Na początku należy grać "wlazł kotek..." techniką pojedynczych dźwięków czyli tremolo a do tego wziąć gitarę i akompaniować. Ten zestaw gwarantuje pełne zadowolenie i przyspiesza naukę oraz motywuje do działania. Opanowujemy kilka instrumentów i uczymy się najważniejszych rzeczy w tym etapie -utrwalamy podzielność uwagi i koncentracji. Wszystko to robimy ze słuchu bo jest to etap amatorski i ale pasjonujący. Poznawanie nut i ciągłe ćwiczenia gam może dać efekty dopiero po latach i stanowi to o profesjonalnym zaangażowaniu ale ty decydujesz o wyborze drogi. Tu prześledzę własną drogę od zabawy do pasji i osiągania satysfakcji z samego wydobywania dźwięków bez jakichkolwiek występów.
Grając 25 lat nie wiesz co reprezentujesz i dopiero udział w konkursie może dać do myślenia gdy niespodziewanie okażesz się laureatem. Tak było w moim przypadku i właściwie nic się nie zmieniło ale paradoksalnie robisz krok do przodu. Konfrontacja z pasjonatami organek daje pełne spojrzenie na możliwości techniczne i artystyczne.
CDN...
Marian Witek 17:27, 4 lut 2006 (CET)
Znowu poczułem chęć podzielenia się z wami praktyczą wiedzą o dochodzeniu do czegokolwiek.Najważniejsze aby gra sprawiała przyjemność i dawała satysfakcję z postępów. Nie liczmy na występy czy pochwały innych,nie zrażajmy się krytyką. Ludzie obcy nie muszą być zadowoleni ze słuchania naszej muzyki.Nie narzucajmy się muzyką,grajmy delikatnie, subtelnie i nawet na uboczu. Styl muzyki zostanie rozpoznany przez pasjonata i gdy dogodzimy słuchaczowi usłyszymy słowa uwielbienia,a dla takiej chwili warto osiągnąć mistrzostwo. To mi się zdarzyło na ostatnim konkursie harmonijkowym w Kamieniu,gdzie słuchacz dał mi tyle pochwał, że moja próżność została zaspokojona na lata.Zostałem laureatem drugi raz i nawet czułem, że dałem z siebie najwiecej jak mogłem. Ktoś to zauważył i oddał by mi wiele za te kilka minut doznań słuchowych. Faktycznie otrzymałem w prezencie pas skórzany do gitary wartosci 100 zł.Wam też się to zdarzy. Nagrodą za laureata był okurzacz, który zamieniłem na radiomagnetofon Sony, na prosbę innego laureata.

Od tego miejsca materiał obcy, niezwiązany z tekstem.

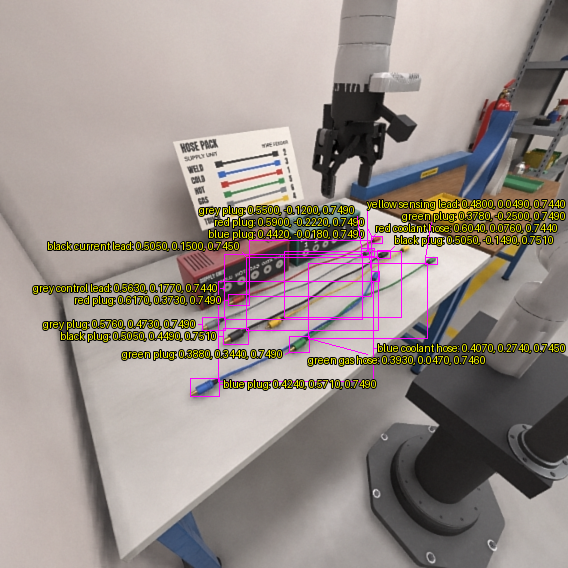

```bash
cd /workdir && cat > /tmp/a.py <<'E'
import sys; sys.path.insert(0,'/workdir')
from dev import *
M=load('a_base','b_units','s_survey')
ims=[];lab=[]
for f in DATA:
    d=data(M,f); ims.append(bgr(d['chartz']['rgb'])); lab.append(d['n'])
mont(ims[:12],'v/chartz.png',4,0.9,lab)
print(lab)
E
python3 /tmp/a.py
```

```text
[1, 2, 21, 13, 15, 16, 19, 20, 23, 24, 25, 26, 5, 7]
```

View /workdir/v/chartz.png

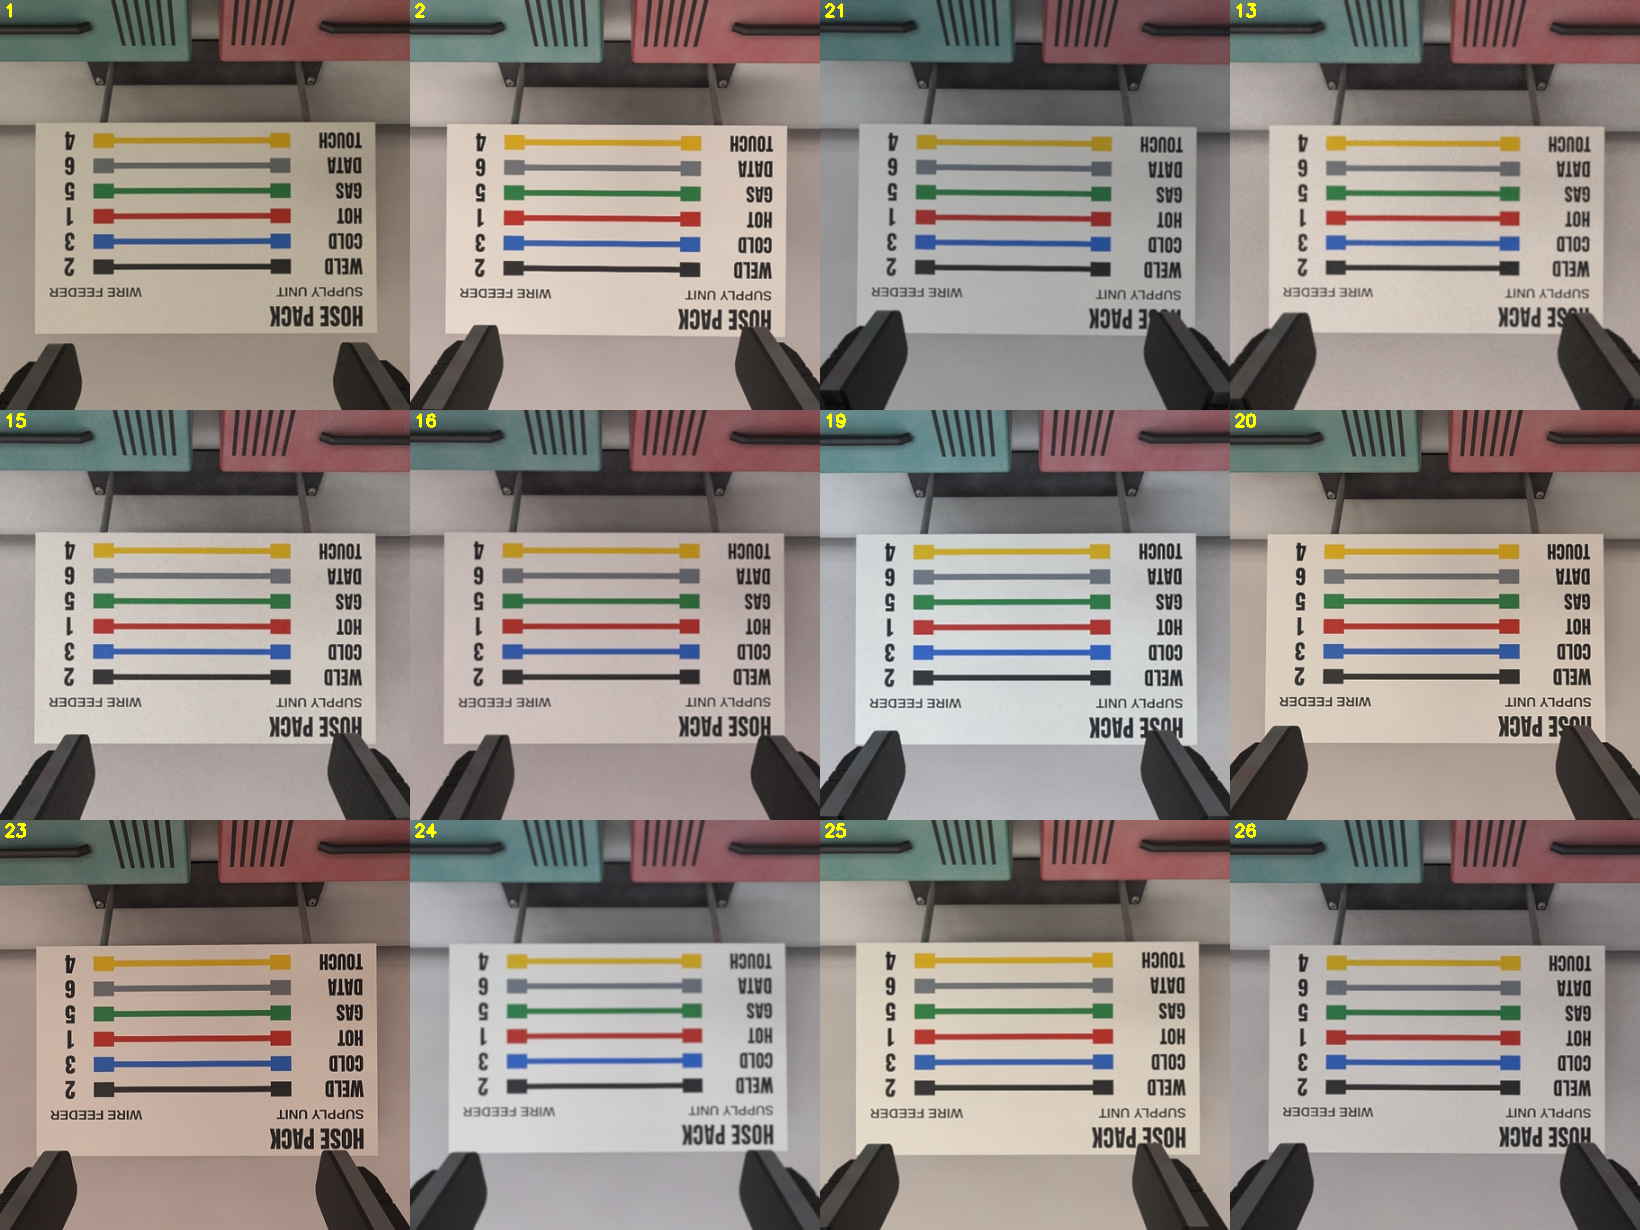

Teraz powiem o zarażaniu pasją innych.Na harmonijce gra Kasia moja córa.Do wyetępów w konkursach namówiłem innych,którzy też zostali laureatami.W środowiskach gdzie występowałem niektórzy zaczęli grać na czymkolwiek. Techniki grania dzielę na podstawowe wydobywanie dżwieków pojedyńczych lub zbiorowych oraz na granie toku melodycznego z równoczesnym akompaniamentem językiem.Ta ostatnia technika jest szczytem osiągnięć twórczych i daje harmonijce status instrumentu solowego. Wrażenie grania dwóch harmonijek przy tej technice jest niewiarygodne bo język spełnia dwie role jednocześnie. Zatyka otwory celem wydobywania dżwięków obok języka i jednocześnie uwalnia otwory aby wydobyć akord. Rytm języka jest do opanowania i stanowi kluczowe znaczenie tego akordowania.
Harmonijki polecam te które testuje a mianowicie chińskie Swamy,chromatyczne za 60 zł. Po dwóch latach są nie do zdarcia,nie zardzewieją jak Honery z nizszych modeli.Ponadto masz dwie harmonijki w jednej w tonacji C i Cis jak kazda chromatyczna. Polecam otwory dmuchowe okrągłe bo nie kaleczą ust i języka.Aby wybrać instrument należy go sprawdzić po wzgędem strojenia w akordach i łatwością wydmuchu dzwieku co wiąże się z wielkościa otworów. Grajmy na tych samych rostawach otworów i wielkościach. Każdy inny typ instrumentu wymaga innej siły zadęcia i nowej nauki. Znaczenie ma też grubość blaszek bo im grubsze tym trzeba więcej siły ale za to są wytrzymalsze i nie rozstrajają się łatwo. Dodaję,że Swiat zawodowców harmonijkowych toczy się innymi zasadami o których tu nie będę wspominał bo tego poziomu jeszcze nie osiągnąłem.